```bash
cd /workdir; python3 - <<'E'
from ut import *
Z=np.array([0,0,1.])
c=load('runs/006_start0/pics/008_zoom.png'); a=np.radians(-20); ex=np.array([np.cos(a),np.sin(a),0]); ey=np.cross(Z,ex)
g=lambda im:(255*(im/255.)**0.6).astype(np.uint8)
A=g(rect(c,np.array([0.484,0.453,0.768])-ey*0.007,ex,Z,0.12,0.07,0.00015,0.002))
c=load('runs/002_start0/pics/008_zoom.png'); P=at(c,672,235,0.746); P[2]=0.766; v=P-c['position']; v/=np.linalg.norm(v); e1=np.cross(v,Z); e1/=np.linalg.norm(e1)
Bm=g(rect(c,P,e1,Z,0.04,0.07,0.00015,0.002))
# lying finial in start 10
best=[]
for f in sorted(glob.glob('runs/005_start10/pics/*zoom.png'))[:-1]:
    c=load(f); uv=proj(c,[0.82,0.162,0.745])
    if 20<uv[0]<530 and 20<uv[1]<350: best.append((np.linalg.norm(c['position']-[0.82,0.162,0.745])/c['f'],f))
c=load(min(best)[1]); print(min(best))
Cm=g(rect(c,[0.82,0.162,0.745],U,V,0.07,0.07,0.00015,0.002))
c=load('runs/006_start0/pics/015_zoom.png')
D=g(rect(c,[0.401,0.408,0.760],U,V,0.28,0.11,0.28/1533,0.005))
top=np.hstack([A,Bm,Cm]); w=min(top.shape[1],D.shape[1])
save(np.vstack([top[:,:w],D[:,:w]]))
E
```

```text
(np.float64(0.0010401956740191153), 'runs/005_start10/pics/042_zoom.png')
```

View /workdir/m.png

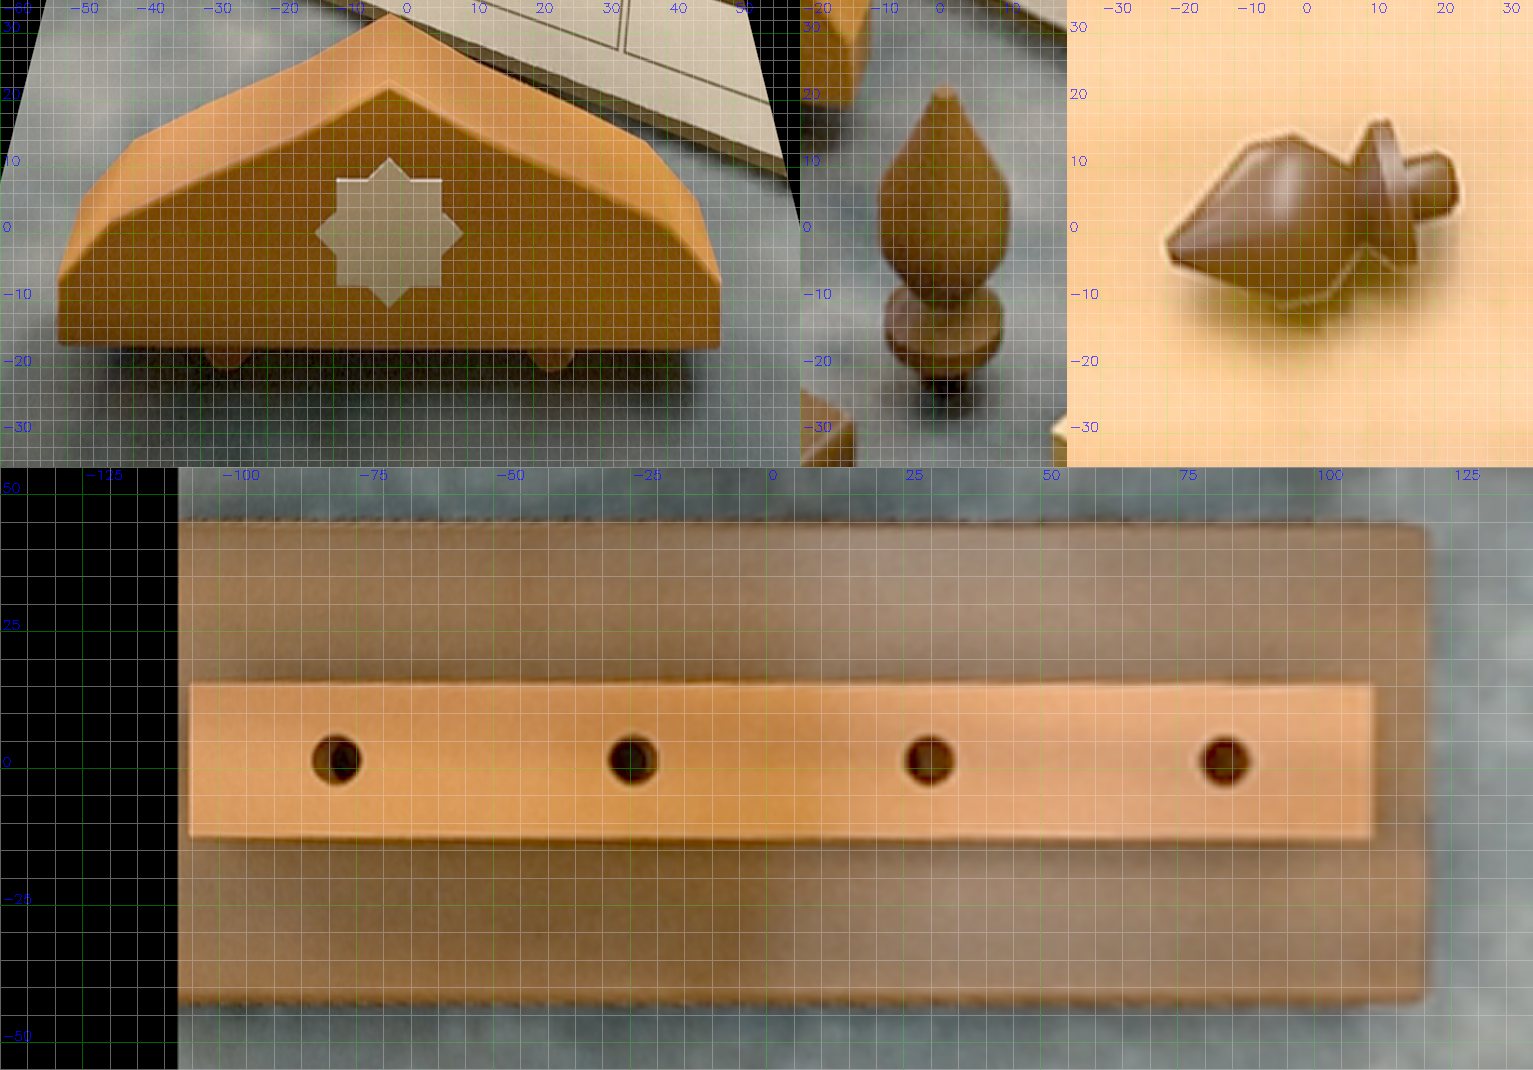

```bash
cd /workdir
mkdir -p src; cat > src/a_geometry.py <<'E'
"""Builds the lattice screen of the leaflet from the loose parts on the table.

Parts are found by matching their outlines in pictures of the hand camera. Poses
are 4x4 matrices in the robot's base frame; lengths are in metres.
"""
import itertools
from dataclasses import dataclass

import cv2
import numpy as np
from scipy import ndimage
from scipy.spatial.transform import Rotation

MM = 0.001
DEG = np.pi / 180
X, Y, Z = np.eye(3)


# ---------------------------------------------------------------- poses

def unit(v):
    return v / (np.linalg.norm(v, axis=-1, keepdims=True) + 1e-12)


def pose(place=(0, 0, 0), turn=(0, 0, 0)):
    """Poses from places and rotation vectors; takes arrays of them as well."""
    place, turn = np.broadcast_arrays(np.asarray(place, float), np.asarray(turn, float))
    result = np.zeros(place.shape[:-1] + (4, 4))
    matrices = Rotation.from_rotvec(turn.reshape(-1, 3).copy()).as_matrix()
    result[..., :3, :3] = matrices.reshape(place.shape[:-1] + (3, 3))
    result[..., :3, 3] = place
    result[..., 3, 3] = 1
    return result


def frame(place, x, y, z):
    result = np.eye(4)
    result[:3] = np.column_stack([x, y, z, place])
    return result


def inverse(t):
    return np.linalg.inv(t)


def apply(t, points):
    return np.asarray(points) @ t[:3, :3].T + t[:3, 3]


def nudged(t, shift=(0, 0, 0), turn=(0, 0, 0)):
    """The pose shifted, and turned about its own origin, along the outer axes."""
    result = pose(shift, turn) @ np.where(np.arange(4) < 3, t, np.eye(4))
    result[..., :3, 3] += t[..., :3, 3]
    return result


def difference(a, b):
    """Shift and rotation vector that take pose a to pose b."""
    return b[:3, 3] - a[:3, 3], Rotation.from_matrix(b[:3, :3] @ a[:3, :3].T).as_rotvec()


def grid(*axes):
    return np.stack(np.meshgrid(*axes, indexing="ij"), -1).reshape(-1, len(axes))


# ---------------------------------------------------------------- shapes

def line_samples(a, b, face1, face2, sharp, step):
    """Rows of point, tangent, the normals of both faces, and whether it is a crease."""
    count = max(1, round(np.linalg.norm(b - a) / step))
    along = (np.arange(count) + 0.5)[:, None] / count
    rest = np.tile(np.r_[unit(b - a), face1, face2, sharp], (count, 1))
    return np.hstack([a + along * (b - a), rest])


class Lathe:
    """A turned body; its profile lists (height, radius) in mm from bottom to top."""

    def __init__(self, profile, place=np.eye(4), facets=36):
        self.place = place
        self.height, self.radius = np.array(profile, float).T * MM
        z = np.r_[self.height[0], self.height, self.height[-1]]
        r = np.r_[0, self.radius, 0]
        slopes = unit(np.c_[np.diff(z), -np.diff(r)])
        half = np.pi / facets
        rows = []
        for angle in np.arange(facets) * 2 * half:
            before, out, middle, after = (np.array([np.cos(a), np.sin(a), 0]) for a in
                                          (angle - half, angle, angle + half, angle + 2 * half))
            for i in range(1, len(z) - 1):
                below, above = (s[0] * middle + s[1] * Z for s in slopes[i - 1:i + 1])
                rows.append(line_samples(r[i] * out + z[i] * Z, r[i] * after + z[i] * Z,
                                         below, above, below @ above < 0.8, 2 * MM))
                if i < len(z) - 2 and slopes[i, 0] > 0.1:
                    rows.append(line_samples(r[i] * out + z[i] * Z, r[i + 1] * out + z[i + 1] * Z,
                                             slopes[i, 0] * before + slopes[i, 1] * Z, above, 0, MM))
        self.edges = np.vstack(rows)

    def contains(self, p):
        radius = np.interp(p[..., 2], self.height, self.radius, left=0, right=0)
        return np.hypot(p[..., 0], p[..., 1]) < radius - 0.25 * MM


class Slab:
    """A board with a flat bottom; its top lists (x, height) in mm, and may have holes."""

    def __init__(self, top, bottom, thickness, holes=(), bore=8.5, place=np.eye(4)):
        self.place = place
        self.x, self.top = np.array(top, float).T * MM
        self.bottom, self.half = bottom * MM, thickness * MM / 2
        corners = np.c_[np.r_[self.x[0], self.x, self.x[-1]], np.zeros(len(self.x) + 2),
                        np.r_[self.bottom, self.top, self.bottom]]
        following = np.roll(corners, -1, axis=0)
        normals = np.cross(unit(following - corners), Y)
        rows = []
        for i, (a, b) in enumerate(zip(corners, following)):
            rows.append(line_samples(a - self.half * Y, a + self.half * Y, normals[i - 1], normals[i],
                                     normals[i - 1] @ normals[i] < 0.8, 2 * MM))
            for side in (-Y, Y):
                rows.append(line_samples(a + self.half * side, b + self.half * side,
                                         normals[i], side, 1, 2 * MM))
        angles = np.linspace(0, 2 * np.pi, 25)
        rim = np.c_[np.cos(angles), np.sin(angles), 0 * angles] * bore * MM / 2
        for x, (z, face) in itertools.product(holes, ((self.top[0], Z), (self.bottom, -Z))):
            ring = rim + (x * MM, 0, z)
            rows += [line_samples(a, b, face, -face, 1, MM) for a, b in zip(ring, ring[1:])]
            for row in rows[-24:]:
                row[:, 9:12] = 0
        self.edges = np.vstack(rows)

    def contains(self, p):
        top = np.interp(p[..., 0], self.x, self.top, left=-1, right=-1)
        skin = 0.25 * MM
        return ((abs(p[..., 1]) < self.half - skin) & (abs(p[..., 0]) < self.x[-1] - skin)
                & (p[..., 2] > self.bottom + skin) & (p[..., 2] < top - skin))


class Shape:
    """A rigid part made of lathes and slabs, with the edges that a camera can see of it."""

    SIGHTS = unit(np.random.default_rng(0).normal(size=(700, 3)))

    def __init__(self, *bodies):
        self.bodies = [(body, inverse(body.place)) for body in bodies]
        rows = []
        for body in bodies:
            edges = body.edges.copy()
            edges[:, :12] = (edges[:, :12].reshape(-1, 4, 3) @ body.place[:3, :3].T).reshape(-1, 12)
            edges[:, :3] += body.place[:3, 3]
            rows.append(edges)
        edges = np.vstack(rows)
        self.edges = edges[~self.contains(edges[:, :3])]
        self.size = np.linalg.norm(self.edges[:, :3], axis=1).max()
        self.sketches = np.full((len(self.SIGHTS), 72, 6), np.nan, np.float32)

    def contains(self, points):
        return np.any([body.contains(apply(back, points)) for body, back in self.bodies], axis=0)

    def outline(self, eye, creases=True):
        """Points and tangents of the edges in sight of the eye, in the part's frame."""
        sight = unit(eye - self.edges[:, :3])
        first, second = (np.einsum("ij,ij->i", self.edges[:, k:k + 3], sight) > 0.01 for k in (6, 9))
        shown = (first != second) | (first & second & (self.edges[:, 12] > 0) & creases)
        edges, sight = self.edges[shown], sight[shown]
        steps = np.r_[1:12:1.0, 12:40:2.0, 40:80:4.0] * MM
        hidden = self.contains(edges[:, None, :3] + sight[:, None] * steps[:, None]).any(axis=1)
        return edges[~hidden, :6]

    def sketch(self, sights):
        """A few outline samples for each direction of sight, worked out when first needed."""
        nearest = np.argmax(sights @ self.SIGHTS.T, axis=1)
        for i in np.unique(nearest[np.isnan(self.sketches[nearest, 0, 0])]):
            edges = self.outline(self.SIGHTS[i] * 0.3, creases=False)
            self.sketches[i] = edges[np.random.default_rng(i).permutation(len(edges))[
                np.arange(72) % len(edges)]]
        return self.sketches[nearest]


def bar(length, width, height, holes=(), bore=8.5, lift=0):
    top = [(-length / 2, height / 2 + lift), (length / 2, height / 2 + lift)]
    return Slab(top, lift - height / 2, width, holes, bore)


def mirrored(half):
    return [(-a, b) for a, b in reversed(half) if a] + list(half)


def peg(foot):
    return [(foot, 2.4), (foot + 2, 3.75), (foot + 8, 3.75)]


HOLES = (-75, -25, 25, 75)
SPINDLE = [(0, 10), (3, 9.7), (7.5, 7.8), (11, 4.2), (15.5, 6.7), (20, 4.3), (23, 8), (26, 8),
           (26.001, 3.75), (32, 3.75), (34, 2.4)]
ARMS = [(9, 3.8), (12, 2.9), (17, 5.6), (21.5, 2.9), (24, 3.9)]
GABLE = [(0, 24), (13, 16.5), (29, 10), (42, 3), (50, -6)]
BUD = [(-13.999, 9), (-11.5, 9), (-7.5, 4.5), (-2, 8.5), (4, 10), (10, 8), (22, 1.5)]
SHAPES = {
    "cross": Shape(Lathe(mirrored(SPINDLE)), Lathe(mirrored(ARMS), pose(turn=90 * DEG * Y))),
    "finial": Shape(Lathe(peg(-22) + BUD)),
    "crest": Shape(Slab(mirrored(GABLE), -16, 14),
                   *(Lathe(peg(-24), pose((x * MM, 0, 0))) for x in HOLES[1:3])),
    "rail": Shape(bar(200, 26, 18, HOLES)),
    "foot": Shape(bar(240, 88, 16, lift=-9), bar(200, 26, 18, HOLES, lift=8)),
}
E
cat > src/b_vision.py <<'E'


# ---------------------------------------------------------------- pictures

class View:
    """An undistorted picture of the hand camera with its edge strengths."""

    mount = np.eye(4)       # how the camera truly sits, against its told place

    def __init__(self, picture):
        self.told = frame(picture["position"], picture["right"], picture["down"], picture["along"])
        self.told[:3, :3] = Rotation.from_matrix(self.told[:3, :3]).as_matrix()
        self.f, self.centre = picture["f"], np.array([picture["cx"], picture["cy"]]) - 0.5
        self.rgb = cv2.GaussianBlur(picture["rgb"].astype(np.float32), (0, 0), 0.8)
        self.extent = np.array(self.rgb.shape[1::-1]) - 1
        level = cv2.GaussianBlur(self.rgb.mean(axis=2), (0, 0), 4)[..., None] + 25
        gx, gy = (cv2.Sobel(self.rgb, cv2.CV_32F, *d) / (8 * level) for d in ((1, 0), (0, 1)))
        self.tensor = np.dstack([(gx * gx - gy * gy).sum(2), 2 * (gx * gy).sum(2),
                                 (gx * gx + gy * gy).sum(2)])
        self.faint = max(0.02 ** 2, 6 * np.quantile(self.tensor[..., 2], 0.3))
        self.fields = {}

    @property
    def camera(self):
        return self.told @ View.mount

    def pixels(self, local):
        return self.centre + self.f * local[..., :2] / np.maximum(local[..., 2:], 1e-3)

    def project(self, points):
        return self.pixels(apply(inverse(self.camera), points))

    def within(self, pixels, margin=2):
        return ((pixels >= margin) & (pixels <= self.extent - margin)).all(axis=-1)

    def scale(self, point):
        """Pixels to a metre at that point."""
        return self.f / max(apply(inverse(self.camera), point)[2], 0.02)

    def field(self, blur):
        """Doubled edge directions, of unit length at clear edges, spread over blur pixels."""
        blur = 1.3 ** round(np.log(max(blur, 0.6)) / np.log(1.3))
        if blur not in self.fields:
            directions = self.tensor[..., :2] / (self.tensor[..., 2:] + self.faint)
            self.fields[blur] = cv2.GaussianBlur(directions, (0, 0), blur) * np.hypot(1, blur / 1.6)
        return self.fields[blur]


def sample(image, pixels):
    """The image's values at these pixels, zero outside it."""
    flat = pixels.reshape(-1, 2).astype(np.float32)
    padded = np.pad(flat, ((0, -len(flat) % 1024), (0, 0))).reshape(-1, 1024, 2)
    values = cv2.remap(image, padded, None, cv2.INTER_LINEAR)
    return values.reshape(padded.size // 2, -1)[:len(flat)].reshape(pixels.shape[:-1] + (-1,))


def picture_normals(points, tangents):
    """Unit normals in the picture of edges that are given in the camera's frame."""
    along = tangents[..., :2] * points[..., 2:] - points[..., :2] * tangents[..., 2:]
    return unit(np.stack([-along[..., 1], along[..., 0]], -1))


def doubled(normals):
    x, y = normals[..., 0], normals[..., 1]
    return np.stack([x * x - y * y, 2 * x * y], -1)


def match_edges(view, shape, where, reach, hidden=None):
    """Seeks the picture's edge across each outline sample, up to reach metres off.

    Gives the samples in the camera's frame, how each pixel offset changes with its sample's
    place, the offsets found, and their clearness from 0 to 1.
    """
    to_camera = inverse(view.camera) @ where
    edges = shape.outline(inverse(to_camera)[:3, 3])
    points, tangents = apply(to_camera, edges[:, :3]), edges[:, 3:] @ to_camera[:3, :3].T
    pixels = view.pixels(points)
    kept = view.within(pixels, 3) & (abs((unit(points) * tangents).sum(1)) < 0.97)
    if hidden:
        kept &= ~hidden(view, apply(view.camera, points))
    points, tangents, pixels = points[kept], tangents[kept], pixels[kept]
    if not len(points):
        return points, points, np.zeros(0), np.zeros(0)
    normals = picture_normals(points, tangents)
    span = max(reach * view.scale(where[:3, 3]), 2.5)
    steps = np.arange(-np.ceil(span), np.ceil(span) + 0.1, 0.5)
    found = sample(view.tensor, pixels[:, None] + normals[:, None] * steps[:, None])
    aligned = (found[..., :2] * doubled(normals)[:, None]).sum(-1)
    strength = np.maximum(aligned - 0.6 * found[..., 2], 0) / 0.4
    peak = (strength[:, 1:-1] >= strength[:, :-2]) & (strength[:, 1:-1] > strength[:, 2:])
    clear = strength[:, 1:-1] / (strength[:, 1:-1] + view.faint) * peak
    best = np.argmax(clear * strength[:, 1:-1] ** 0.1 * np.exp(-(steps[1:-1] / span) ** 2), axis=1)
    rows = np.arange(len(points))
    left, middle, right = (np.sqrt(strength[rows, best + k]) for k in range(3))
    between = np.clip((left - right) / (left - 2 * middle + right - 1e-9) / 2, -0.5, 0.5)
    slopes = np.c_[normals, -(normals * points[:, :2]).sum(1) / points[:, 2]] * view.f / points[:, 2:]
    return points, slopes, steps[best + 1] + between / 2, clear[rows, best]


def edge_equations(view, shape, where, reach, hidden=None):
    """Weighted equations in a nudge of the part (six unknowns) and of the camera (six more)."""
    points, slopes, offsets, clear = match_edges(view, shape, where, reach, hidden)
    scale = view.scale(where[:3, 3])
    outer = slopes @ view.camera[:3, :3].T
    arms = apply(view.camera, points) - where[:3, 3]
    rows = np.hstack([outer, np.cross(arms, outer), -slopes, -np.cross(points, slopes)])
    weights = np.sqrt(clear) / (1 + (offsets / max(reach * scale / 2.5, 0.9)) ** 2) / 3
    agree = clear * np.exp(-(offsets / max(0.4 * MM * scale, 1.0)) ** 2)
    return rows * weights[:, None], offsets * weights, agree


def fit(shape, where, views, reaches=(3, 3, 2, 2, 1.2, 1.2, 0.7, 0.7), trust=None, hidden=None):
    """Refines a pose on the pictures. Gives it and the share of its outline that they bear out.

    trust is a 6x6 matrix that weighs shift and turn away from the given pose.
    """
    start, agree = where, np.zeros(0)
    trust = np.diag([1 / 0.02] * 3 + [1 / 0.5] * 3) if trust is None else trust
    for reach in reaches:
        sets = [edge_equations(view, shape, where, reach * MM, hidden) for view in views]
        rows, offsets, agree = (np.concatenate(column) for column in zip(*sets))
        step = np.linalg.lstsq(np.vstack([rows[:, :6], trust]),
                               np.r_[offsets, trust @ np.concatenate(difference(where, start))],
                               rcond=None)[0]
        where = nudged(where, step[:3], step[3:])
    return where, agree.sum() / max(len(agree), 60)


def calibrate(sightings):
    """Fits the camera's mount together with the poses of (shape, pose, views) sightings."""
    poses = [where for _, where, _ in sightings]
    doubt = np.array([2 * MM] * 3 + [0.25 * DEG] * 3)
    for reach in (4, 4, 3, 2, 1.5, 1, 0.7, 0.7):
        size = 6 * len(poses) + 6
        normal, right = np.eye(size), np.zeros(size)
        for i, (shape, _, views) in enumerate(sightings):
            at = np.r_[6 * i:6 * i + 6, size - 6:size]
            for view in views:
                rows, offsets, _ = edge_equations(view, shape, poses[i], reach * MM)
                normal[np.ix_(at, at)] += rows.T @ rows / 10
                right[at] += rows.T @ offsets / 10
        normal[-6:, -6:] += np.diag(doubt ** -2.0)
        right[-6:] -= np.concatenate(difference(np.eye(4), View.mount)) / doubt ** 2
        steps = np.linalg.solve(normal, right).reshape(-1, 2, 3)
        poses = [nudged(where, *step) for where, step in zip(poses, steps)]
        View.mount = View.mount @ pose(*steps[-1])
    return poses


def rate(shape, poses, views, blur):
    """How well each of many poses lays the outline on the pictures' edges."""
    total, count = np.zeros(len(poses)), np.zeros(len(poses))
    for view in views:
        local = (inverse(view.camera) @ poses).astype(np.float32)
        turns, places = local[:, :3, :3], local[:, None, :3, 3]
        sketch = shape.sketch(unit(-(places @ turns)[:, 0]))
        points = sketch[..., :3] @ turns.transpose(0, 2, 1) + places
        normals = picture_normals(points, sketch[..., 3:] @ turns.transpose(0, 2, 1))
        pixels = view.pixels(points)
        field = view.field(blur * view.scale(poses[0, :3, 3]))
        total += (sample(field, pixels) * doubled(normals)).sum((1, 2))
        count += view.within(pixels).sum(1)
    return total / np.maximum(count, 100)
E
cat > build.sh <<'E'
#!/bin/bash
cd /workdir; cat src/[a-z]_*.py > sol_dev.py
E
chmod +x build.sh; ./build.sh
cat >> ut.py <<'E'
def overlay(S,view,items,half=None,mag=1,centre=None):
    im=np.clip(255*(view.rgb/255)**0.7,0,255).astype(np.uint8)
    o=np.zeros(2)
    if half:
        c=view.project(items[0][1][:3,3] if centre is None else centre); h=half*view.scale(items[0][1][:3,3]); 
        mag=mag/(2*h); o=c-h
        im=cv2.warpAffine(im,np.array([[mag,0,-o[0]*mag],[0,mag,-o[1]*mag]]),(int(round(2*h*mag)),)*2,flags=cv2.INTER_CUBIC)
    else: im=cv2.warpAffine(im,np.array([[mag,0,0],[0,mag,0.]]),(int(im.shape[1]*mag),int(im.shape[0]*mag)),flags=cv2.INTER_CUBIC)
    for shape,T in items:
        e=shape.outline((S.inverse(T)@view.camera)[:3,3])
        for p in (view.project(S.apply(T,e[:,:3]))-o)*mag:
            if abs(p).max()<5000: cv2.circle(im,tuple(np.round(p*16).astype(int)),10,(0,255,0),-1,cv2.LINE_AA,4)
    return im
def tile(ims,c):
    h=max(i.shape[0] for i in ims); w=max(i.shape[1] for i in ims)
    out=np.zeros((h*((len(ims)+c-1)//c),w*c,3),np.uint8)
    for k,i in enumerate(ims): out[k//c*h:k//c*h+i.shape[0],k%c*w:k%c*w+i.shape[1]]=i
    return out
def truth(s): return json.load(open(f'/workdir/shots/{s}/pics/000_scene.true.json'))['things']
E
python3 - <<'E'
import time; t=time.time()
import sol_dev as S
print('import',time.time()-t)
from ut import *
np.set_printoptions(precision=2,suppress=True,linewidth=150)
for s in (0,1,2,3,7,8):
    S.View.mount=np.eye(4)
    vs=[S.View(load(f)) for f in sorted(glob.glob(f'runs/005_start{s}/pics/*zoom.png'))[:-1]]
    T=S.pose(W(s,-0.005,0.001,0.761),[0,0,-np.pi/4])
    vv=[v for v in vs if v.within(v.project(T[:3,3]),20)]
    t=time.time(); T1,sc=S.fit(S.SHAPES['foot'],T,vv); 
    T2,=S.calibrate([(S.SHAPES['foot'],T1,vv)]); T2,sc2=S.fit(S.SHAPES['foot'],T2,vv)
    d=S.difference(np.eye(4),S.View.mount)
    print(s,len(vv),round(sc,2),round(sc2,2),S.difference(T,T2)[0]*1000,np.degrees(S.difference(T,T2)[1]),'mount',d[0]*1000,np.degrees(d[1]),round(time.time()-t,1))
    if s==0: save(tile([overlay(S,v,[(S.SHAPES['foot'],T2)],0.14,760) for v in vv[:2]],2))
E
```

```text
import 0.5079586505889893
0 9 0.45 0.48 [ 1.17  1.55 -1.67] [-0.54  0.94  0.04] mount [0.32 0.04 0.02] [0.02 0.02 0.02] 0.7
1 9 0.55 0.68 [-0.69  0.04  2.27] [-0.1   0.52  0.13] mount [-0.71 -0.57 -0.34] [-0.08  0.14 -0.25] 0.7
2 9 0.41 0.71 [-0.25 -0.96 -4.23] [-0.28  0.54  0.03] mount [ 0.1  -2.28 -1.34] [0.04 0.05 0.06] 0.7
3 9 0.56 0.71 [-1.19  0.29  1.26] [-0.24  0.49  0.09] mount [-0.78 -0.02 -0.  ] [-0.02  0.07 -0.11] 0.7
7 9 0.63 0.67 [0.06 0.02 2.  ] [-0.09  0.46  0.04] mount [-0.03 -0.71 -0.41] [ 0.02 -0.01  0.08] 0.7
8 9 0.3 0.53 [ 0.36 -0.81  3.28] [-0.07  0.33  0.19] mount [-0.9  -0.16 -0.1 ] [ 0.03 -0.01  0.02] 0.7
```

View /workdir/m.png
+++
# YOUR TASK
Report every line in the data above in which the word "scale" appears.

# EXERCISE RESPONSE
    def scale(self, point):
    span = max(reach * view.scale(where[:3, 3]), 2.5)
    scale = view.scale(where[:3, 3])
    weights = np.sqrt(clear) / (1 + (offsets / max(reach * scale / 2.5, 0.9)) ** 2) / 3
    agree = clear * np.exp(-(offsets / max(0.4 * MM * scale, 1.0)) ** 2)
        field = view.field(blur * view.scale(poses[0, :3, 3]))
        c=view.project(items[0][1][:3,3] if centre is None else centre); h=half*view.scale(items[0][1][:3,3]); 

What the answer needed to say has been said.